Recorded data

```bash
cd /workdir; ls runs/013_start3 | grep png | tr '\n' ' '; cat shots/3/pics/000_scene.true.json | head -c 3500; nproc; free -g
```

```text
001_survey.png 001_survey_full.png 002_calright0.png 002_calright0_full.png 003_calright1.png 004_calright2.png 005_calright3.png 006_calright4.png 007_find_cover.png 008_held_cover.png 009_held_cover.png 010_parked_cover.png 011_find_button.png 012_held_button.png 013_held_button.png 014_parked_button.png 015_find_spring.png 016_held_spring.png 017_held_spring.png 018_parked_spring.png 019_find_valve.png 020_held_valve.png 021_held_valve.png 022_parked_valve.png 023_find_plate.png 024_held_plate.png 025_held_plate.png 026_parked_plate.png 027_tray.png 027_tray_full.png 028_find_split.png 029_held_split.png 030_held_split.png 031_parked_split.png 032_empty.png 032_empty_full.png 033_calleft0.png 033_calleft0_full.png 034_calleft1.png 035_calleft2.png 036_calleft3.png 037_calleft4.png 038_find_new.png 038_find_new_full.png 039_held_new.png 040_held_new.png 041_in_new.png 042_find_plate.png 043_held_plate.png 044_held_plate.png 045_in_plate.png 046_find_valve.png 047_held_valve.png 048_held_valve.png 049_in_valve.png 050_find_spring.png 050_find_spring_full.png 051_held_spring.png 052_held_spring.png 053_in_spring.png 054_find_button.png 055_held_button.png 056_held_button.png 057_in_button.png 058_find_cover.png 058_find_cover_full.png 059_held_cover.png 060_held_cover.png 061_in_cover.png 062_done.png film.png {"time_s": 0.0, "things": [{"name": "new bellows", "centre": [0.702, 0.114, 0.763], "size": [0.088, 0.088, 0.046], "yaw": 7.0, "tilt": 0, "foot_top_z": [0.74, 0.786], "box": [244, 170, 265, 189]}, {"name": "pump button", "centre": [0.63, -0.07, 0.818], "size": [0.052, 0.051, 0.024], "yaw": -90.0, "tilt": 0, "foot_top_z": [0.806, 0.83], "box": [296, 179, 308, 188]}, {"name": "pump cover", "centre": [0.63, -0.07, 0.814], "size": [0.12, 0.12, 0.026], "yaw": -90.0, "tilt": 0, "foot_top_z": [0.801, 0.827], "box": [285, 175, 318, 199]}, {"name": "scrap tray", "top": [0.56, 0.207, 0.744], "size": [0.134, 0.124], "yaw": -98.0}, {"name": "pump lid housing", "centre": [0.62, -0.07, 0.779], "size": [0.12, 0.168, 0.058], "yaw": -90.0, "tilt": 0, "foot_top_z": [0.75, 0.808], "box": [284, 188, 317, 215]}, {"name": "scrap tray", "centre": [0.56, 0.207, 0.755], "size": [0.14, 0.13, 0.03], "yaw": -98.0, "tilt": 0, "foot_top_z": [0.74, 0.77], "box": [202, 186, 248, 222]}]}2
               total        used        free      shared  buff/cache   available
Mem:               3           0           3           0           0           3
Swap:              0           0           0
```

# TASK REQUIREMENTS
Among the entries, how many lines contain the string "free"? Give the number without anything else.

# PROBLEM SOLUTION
2